И это всего через какую-нибудь пару десятилетий после оккупации, сказал конгрессмен. А вы знаете, что под японцами миллион вьетнамцев умер от голода? Это было адресовано остальным людям в костюмах и не вызвало ни смешка, ни улыбки. С ума сойти, сказал адвокат. Иначе, пожалуй, и нельзя было отреагировать на такую статистику, поданную между салатом и стейком с печеной картошкой. На несколько мгновений все уставились в свои тарелки или бокалы с сосредоточенностью пациентов, проверяющих зрение по оптометрической таблице. Что до меня, то я прикидывал, как скомпенсировать ущерб, невольно нанесенный конгрессменом. Мы с генералом старательно изображали приятных собеседников, но он усложнил нашу задачу, упомянув о голоде – бедствии, которого американцы никогда не знали. Это слово могло связываться в их мыслях разве что с экзотическими ландшафтами, усеянными скелетообразными трупами изможденных туземцев, но нам было совсем ни к чему навеивать им подобные картины, ибо чего нельзя делать ни в коем случае – так это требовать от других вообразить, что они совсем такие же, как мы. Душевная телепортация выбивает из колеи большинство людей, которые (если они вообще думают о других) предпочитают думать, что другие совсем такие же, как они, или могут стать такими же.
Эта трагедия была давным-давно, сказал я. Честно говоря, почти все наши соотечественники здесь думают не столько о прошлом, сколько о том, как стать американцами.
И как же? – спросил профессор Хедд, снова глядя на меня поверх стекол, так что мне казалось, будто меня изучают не двумя глазами, а четырьмя. Они, то есть мы, верим, что люди должны быть свободны и счастливы, сказал я – ответ, который я давал многим американцам. Эту декларацию встретили одобрительными кивками все присутствующие, кроме профессора; я и забыл, что он английский эмигрант.
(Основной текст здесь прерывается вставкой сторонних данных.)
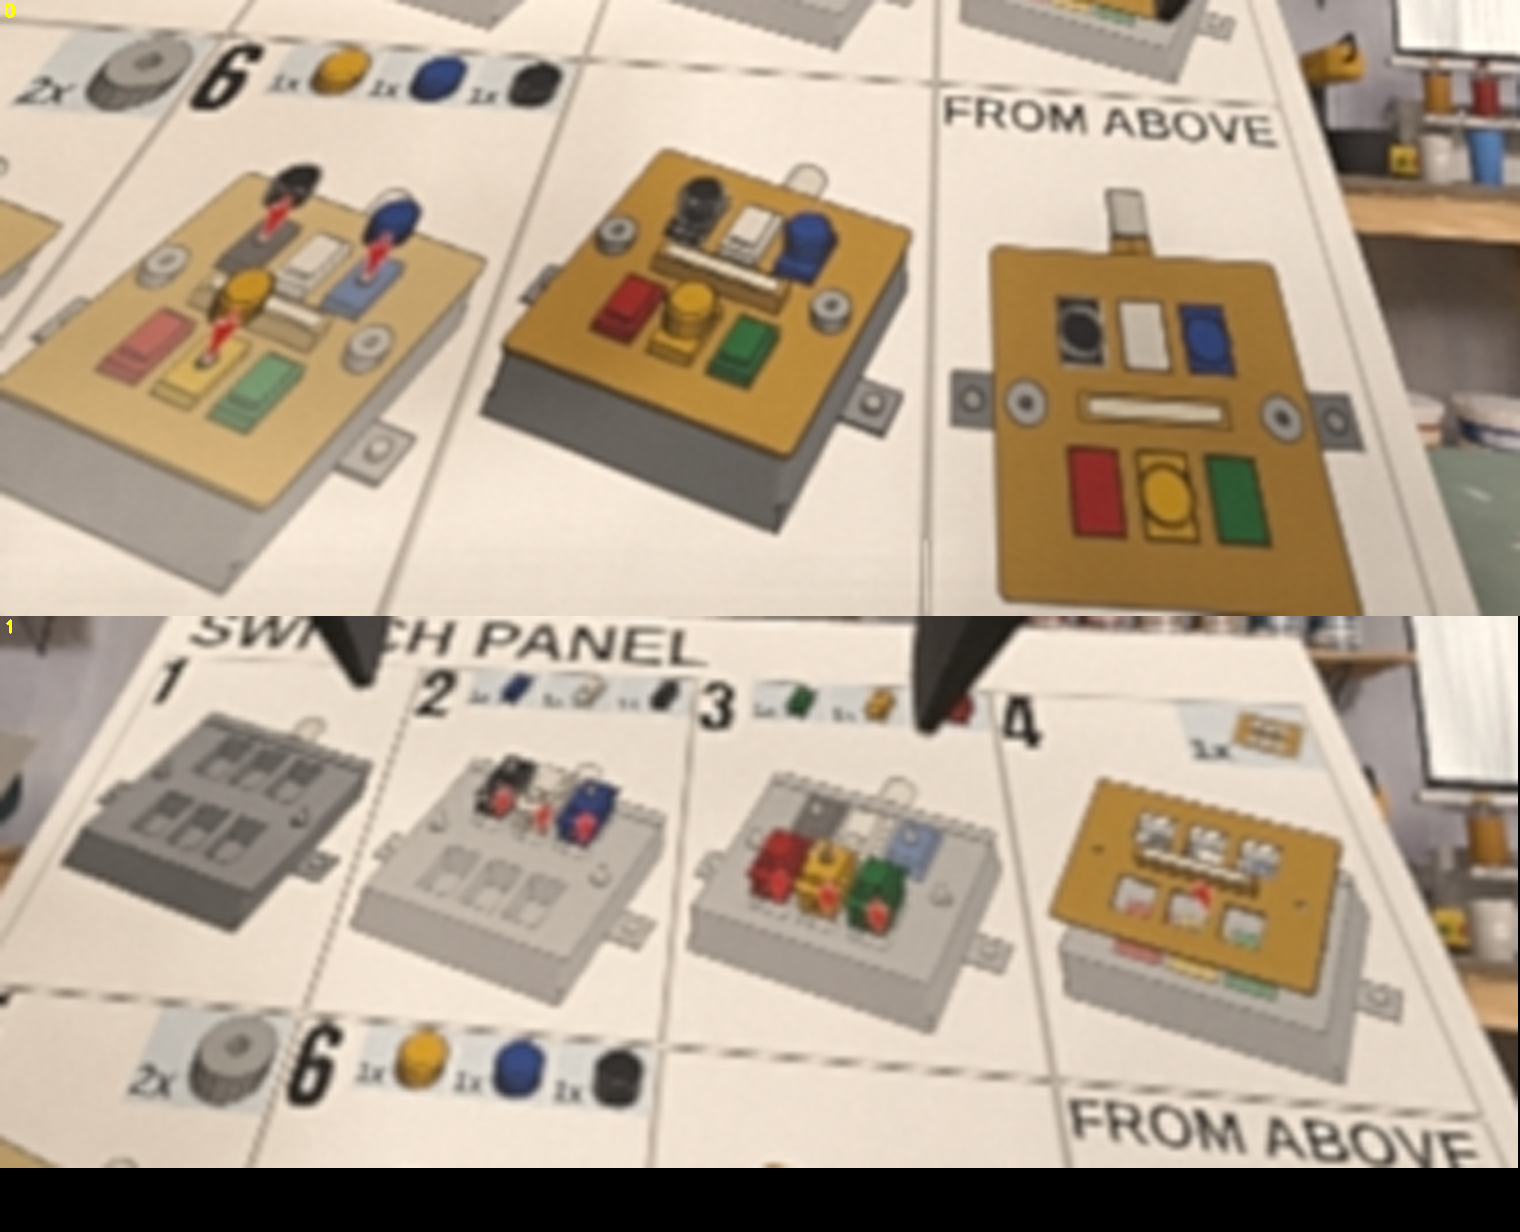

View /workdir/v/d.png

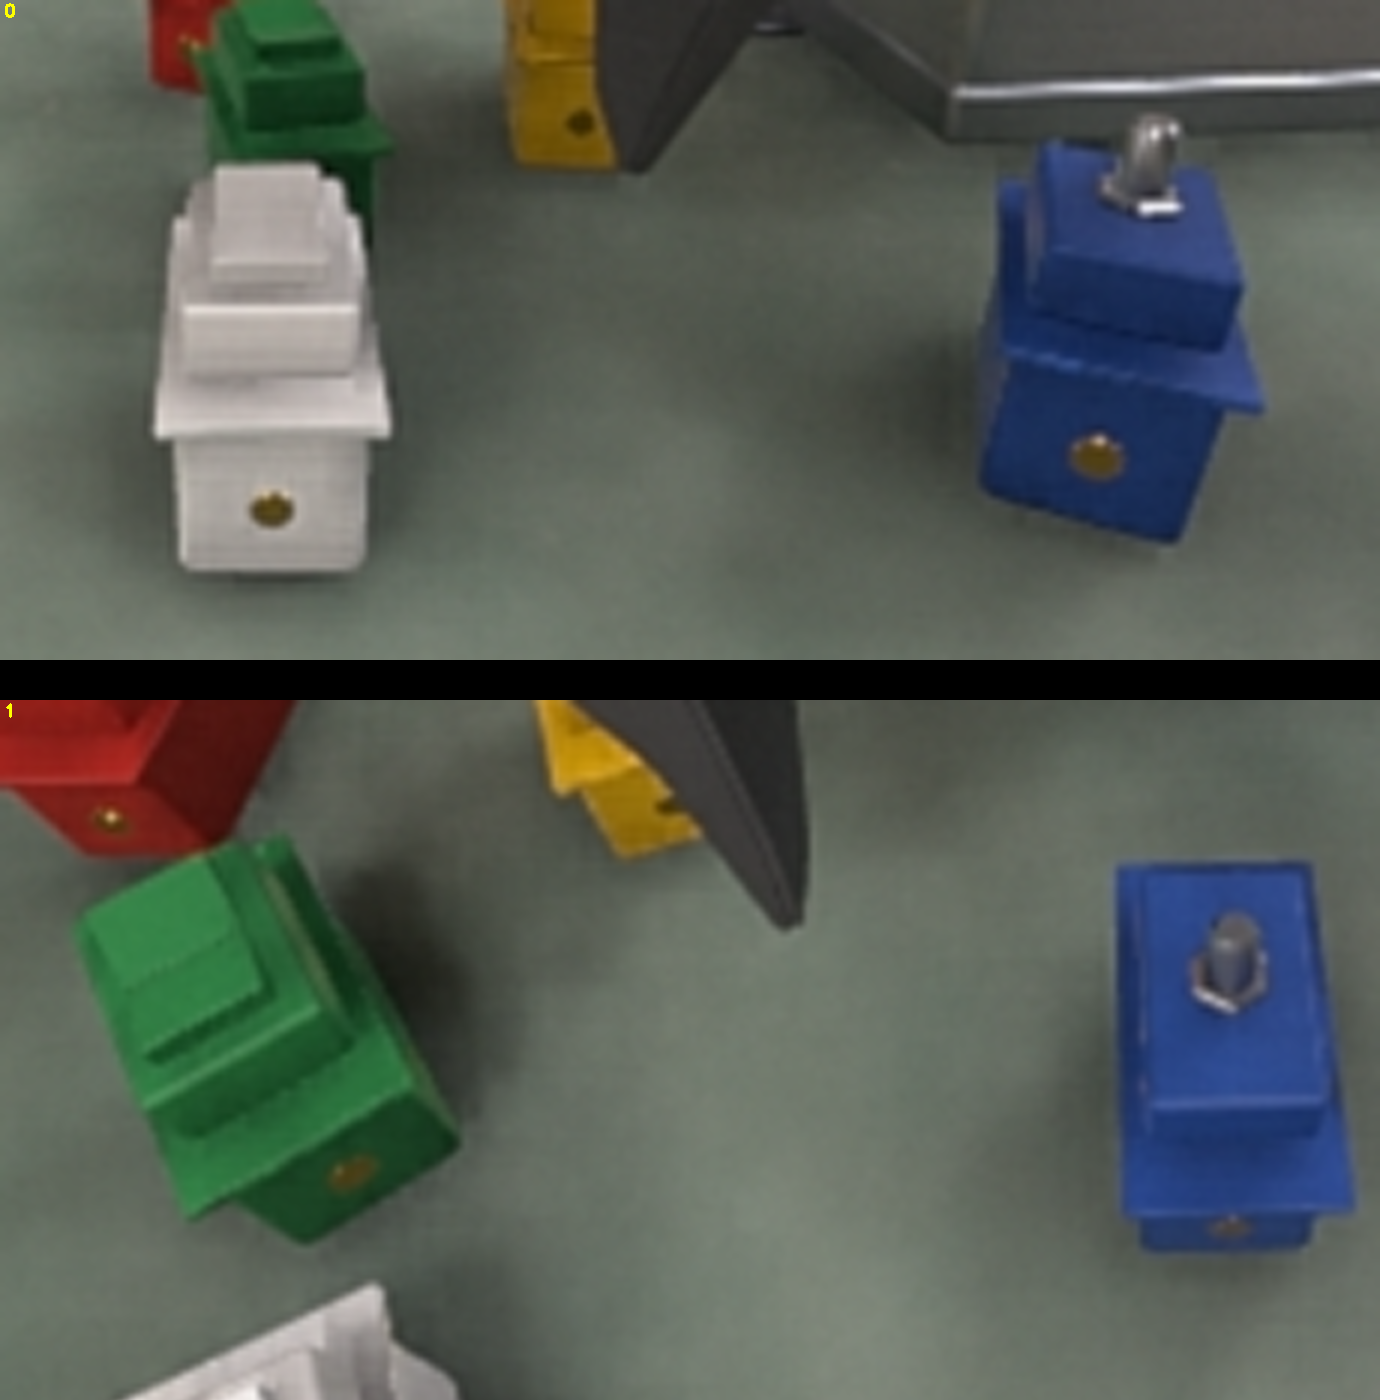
Он по-прежнему держал меня под прицелом своего квадроскопического зрения, и взгляд этих сдвоенных глаз и линз мешал мне сосредоточиться. Так значит, вы счастливы? – спросил он. Это был нескромный вопрос, почти такой же личный, как вопрос о жалованье, допустимый у нас на родине, но не здесь. Трудность усугублялась тем, что я не мог придумать подходящий ответ. Скажу, что несчастен, – дискредитирую себя, поскольку американцы считают несчастных этически несостоятельными и повинными в мыслепреступлении. Но если я полагаю себя счастливым, то говорить об этом – дурной тон или признак гордыни, словно я хвастаюсь или злорадствую.
В этот миг явились официанты, торжественные, как египетские слуги, готовые к погребению вместе с фараоном. Они несли тарелки с главным блюдом, подпирая их плечами. У меня забрезжила надежда, что огромные ломти мяса перед нами отвлекут внимание профессора от моей персоны, но я ошибался. Стоило официантам уйти, как он повторил свой вопрос. Я ответил, что не чувствую себя несчастным. На мгновение пухлый воздушный шар моего двойного отрицания повис в воздухе, двусмысленный и уязвимый. Вероятно, сказал профессор, вы не чувствуете себя несчастным, потому что стремитесь к счастью, но еще не достигли его. Пожалуй, как и все мы, верно, джентльмены? Джентльмены, набравшие полные рты мяса и красного вина, невнятно выразили свое согласие. В среднем американцы не доверяют интеллектуалам, однако робеют перед властью и восхищаются славой. Профессор Хедд обладал изрядной толикой того и другого, а вдобавок еще и английским акцентом, на который американцы реагируют примерно так же, как собаки на ультразвуковой свисток. Однако меня, никогда не знавшего английской колонизации, этот акцент ничуть не беспокоил, и я был твердо намерен отстаивать в нашем импровизированном диспуте свои позиции.
А как насчет вас, профессор? – спросил я. Вы счастливы? Нимало не смутившись, профессор разровнял ножом горошек, затем аккуратно отпилил дольку мяса. Как вы, очевидно, поняли, на этот вопрос нет хорошего ответа, сказал он.
Чем вам не нравится утвердительный? – спросил помощник окружного прокурора.
Тем, что в Америке погоня за счастьем похожа на перетягивание одеяла, сказал профессор, медленно поворачивая голову и обводя взглядом всех собравшихся без исключения. Уровень вашего счастья пропорционален уровню несчастья кого-то другого, и наоборот. Если я говорю, что счастлив, кто-то другой должен быть несчастен – скорее всего, один из вас. Если же я назову несчастным себя, кто-то из вас, возможно, почувствует себя счастливее, но вместе с тем будет испытывать неловкость, поскольку в Америке быть счастливыми положено всем. Я думаю, от нашего проницательного юноши не укрылась эта особенность нашей страны: дорога к счастью открыта для всех американцев, однако многим гарантировано несчастье.